Il perfezionismo può trovare espressione in vari modi. La persona può avere per esempio degli standard personali troppo elevati, oppure idee rigide rispetto a cosa fare, come farlo e che punizione attuare in caso di fallimento. Il perfezionista patologico fa fatica a giudicare le proprie prestazioni come ben fatte, focalizzandosi invece sull’aspetto che sarebbe potuto riuscire meglio (Sassaroli S. e al., 2007).

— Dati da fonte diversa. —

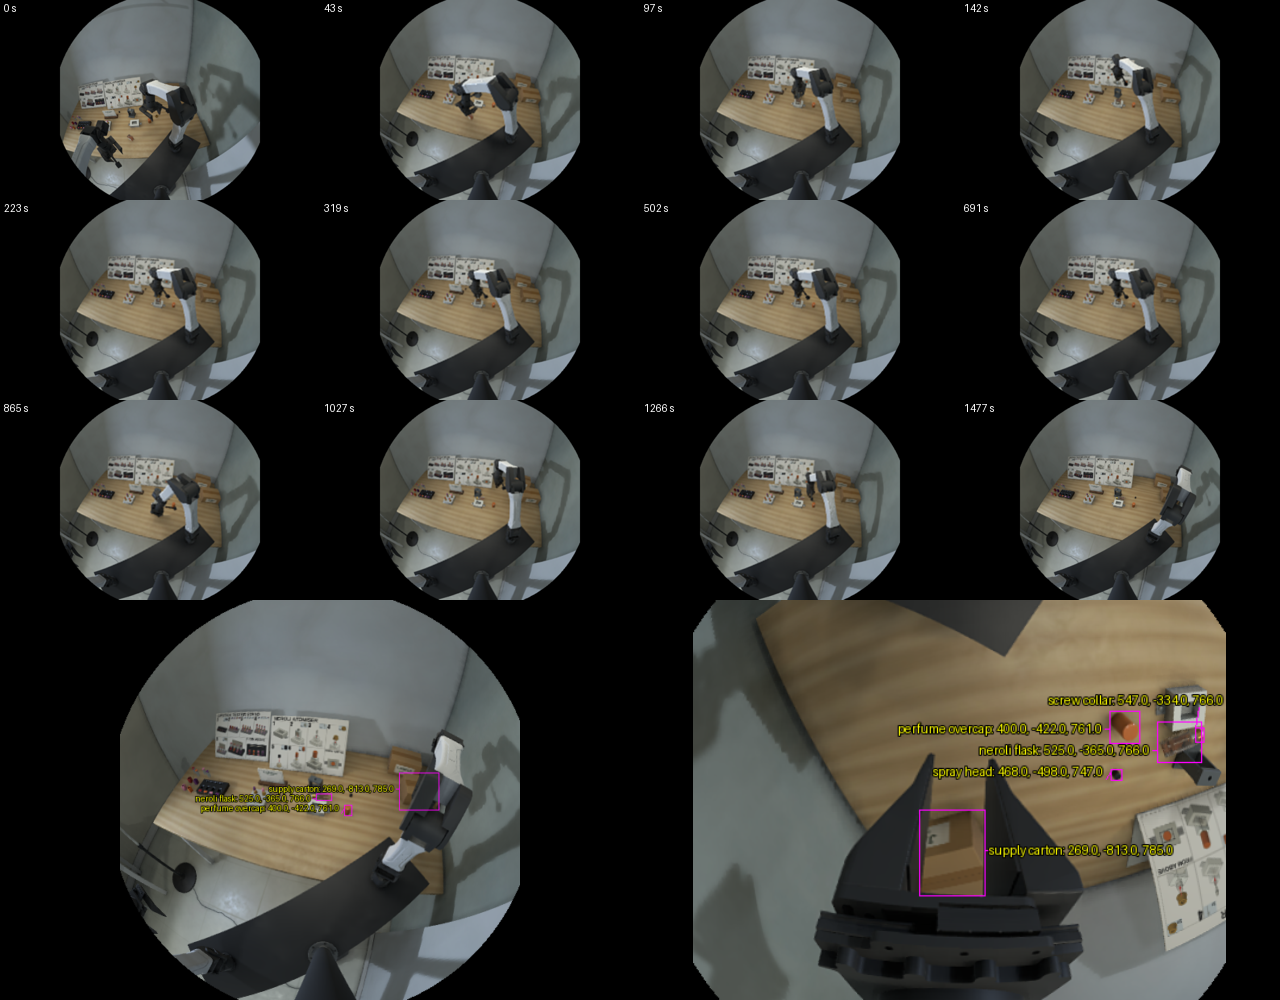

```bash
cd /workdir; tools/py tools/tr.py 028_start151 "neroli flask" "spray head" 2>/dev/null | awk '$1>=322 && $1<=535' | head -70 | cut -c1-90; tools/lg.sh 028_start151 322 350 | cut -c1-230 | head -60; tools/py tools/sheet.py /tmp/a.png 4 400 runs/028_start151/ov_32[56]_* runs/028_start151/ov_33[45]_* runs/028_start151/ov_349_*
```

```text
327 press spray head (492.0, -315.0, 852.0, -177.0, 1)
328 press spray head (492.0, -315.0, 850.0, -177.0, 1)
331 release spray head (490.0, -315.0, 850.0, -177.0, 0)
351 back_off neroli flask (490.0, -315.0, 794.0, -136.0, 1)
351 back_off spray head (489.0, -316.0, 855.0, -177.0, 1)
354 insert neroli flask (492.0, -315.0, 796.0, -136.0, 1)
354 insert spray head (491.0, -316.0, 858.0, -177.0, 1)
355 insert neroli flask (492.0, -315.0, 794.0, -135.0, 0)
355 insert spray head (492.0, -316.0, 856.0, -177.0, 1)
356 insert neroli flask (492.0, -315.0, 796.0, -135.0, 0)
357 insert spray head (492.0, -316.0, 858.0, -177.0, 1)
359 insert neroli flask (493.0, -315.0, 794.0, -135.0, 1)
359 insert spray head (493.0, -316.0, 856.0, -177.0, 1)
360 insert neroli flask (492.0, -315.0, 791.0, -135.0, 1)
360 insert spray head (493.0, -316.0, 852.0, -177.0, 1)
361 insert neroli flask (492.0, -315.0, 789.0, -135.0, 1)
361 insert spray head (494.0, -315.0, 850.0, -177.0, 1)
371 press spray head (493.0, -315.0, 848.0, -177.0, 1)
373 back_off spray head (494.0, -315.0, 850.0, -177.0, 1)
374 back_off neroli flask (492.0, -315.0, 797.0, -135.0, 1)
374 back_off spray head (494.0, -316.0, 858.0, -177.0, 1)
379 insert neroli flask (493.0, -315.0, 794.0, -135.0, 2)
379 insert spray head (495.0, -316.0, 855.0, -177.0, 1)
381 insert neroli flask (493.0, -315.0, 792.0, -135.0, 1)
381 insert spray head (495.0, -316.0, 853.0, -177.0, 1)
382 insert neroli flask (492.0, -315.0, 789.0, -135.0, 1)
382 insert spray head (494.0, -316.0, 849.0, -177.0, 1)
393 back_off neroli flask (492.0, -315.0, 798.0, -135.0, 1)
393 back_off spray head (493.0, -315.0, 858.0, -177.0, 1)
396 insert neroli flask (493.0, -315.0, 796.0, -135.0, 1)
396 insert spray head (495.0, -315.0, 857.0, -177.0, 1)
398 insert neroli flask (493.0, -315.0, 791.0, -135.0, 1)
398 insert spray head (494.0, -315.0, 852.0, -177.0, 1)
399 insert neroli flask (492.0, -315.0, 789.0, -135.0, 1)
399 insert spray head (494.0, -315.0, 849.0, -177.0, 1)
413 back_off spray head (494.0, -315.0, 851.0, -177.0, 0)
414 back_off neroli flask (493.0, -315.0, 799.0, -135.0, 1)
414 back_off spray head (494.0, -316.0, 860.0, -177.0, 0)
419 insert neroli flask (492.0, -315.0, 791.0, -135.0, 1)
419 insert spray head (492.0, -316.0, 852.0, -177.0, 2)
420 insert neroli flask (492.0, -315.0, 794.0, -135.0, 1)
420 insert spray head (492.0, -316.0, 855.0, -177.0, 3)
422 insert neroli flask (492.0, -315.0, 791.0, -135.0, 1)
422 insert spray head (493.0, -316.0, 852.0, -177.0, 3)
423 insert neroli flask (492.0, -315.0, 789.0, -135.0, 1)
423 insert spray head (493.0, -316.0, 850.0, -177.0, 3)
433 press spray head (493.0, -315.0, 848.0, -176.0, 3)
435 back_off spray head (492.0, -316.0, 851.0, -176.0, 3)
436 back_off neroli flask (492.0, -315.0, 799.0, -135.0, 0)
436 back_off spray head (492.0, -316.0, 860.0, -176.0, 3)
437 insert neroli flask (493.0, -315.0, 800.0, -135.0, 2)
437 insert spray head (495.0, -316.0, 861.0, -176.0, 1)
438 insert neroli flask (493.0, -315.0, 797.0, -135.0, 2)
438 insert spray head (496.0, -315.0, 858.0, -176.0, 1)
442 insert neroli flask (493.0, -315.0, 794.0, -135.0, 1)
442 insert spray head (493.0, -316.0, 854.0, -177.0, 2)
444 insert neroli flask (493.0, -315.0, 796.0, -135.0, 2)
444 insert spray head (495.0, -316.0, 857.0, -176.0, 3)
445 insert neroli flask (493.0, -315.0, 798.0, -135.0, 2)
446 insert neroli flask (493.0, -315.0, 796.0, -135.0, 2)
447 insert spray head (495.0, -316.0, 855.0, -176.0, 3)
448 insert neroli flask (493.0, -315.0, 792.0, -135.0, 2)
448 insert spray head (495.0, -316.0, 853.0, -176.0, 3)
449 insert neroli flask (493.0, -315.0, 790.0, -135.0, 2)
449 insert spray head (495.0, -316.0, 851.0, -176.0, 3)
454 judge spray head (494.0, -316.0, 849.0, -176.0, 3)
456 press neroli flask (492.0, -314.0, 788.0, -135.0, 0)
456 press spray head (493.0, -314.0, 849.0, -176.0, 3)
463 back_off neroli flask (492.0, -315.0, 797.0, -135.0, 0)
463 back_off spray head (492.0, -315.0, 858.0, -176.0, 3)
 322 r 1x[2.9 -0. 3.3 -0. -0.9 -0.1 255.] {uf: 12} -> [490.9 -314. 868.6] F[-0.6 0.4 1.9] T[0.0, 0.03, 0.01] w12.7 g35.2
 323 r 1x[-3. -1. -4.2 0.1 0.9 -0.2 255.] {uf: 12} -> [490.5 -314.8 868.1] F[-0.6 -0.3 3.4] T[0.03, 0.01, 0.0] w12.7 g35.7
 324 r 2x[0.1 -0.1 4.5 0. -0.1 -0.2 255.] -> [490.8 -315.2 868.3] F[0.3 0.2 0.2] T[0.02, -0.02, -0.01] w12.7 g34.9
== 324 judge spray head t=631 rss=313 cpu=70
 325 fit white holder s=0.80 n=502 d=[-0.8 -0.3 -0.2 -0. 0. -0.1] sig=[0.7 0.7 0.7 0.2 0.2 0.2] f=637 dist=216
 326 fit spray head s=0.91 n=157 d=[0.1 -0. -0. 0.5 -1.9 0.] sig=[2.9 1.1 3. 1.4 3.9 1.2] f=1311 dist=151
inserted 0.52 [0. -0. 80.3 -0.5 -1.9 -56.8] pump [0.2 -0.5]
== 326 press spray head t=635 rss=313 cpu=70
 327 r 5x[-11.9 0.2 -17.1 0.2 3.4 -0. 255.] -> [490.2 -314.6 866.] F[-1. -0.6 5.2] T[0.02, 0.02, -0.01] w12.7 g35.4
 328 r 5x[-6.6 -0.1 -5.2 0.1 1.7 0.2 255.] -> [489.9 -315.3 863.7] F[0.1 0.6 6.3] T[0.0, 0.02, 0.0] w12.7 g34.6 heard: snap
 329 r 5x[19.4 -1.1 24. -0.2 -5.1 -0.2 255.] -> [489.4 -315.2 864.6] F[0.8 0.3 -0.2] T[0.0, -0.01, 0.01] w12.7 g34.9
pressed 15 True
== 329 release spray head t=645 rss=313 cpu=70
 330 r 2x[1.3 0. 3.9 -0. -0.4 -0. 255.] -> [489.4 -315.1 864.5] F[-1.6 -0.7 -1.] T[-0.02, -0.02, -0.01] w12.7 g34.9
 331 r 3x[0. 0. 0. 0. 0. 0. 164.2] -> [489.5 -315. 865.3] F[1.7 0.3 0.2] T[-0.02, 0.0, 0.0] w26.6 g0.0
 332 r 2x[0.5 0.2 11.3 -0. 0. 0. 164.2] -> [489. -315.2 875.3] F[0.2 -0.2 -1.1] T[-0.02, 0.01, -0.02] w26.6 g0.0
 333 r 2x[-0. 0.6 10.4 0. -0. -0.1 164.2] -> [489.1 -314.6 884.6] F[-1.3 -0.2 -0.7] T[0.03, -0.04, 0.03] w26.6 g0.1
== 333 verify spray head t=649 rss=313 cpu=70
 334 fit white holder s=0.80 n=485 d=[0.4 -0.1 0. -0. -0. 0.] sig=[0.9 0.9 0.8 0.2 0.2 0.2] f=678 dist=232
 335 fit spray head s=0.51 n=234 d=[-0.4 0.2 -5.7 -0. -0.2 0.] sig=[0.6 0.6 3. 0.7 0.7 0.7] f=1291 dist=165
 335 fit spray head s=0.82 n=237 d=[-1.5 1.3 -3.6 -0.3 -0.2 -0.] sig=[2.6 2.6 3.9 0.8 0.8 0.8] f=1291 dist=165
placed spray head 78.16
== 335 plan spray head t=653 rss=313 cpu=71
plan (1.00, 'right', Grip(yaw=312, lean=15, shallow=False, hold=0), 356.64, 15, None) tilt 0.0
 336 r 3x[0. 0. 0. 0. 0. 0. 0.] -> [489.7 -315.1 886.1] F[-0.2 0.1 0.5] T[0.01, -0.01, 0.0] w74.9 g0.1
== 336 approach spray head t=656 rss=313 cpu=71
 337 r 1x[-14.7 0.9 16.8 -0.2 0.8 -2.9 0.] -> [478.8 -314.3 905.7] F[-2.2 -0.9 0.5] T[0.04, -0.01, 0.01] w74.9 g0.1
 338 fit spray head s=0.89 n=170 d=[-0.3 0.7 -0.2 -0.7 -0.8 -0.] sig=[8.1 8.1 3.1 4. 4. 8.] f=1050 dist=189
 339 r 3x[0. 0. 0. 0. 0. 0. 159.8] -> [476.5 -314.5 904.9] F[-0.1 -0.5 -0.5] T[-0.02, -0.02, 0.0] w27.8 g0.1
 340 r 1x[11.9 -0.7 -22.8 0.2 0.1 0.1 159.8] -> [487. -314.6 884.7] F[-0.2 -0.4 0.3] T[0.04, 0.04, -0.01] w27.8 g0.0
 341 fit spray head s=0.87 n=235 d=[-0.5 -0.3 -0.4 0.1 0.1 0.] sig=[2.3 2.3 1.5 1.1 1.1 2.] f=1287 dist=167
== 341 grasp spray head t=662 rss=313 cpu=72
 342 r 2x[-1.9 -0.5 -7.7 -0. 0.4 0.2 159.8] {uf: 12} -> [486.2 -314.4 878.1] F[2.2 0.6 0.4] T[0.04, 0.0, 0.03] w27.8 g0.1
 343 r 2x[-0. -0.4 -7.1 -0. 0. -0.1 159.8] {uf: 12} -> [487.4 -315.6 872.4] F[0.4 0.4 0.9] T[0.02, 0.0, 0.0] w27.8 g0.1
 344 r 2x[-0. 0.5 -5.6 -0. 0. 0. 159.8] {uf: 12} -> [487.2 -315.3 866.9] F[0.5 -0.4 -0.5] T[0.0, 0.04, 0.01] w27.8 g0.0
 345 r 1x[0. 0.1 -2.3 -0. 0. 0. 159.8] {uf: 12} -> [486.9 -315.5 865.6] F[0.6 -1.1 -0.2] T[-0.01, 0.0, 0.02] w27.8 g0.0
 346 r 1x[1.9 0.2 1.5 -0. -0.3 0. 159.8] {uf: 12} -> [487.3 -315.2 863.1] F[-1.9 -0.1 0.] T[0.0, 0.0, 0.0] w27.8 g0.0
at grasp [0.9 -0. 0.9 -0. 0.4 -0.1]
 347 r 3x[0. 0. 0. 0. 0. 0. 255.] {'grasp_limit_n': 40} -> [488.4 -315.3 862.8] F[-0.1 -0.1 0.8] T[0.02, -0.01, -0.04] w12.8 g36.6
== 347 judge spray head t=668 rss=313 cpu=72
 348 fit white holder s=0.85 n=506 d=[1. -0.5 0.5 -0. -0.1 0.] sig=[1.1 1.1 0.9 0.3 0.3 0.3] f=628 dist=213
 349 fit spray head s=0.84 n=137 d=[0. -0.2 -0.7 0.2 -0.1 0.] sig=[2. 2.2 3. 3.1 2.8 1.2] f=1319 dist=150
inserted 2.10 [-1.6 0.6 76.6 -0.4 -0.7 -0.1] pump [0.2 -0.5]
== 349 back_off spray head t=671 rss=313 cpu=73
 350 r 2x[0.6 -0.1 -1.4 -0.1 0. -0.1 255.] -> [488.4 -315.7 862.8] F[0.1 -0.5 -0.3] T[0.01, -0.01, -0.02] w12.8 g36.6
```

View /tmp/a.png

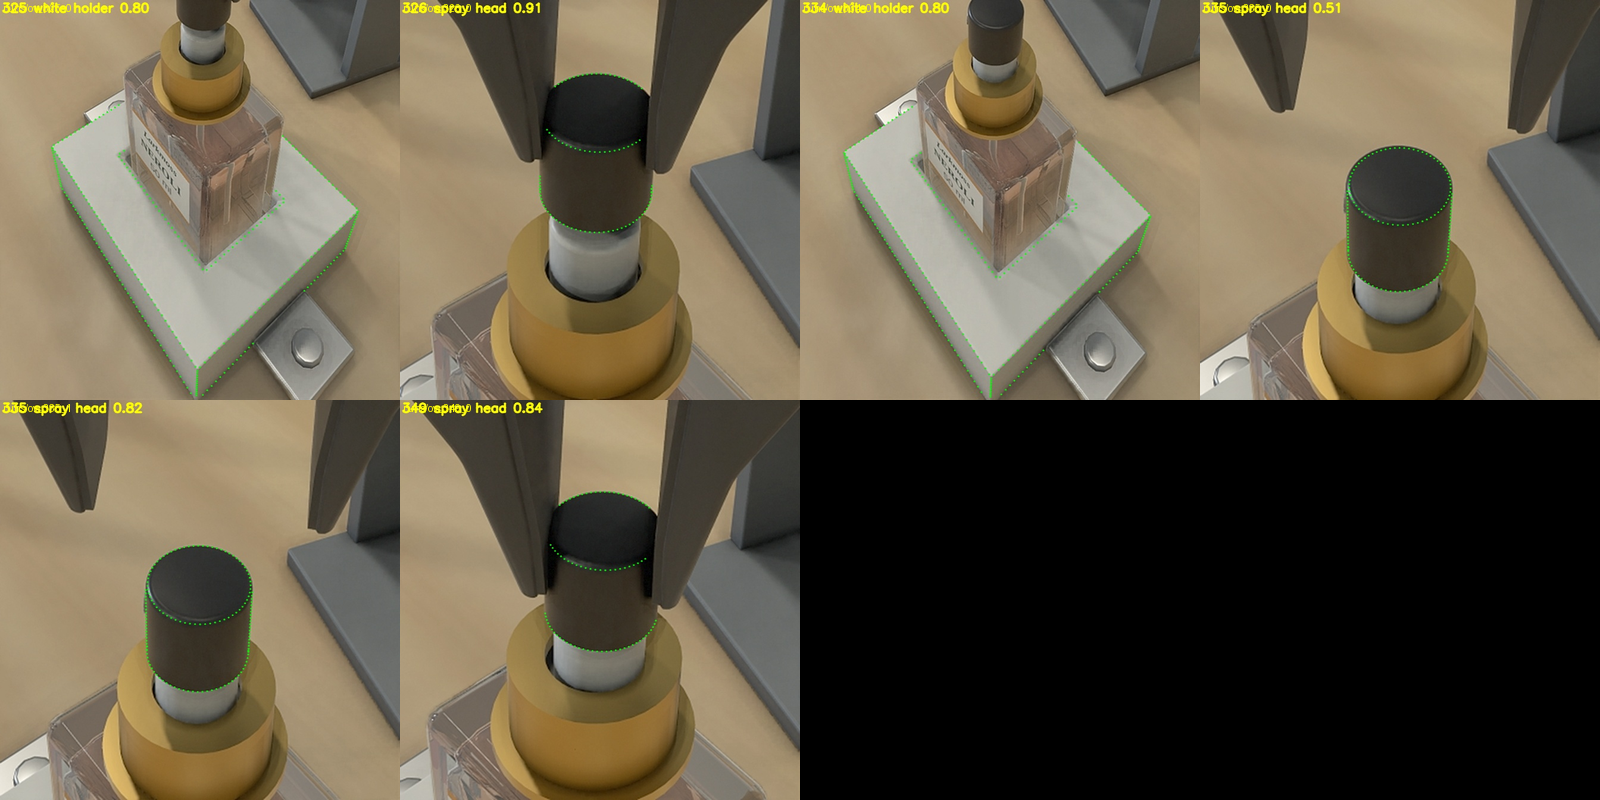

Un altro aspetto nucleare del perfezionismo patologico è l’inammissibilità dell’errore: commettere degli errori equivale a veder minato il proprio valore personale, con conseguenti sensazioni di fallimento, a cui si accompagna una forte paura di perdere la stima degli altri e quindi di essere rifiutato. La necessità di evitare gli errori impone alla persona un’attenzione puntigliosa ai minimi dettagli, richiedendo spesso tempi molto lunghi rispetto al compito previsto. La persona può trovare difficile portare a termine il lavoro che sta svolgendo, oppure può procrastinare all’infinito proprio per la paura di fallire. Appare evidente che il problema non risiede nella meticolosità con cui vengono affrontate le cose, oppure nel fatto di avere delle aspettative elevate rispetto a se stessi, bensì nella rigidità con cui il perfezionista affronta le cose, nel non consentire a se stesso nessun tipo di flessibilità rispetto alle regole stabilite.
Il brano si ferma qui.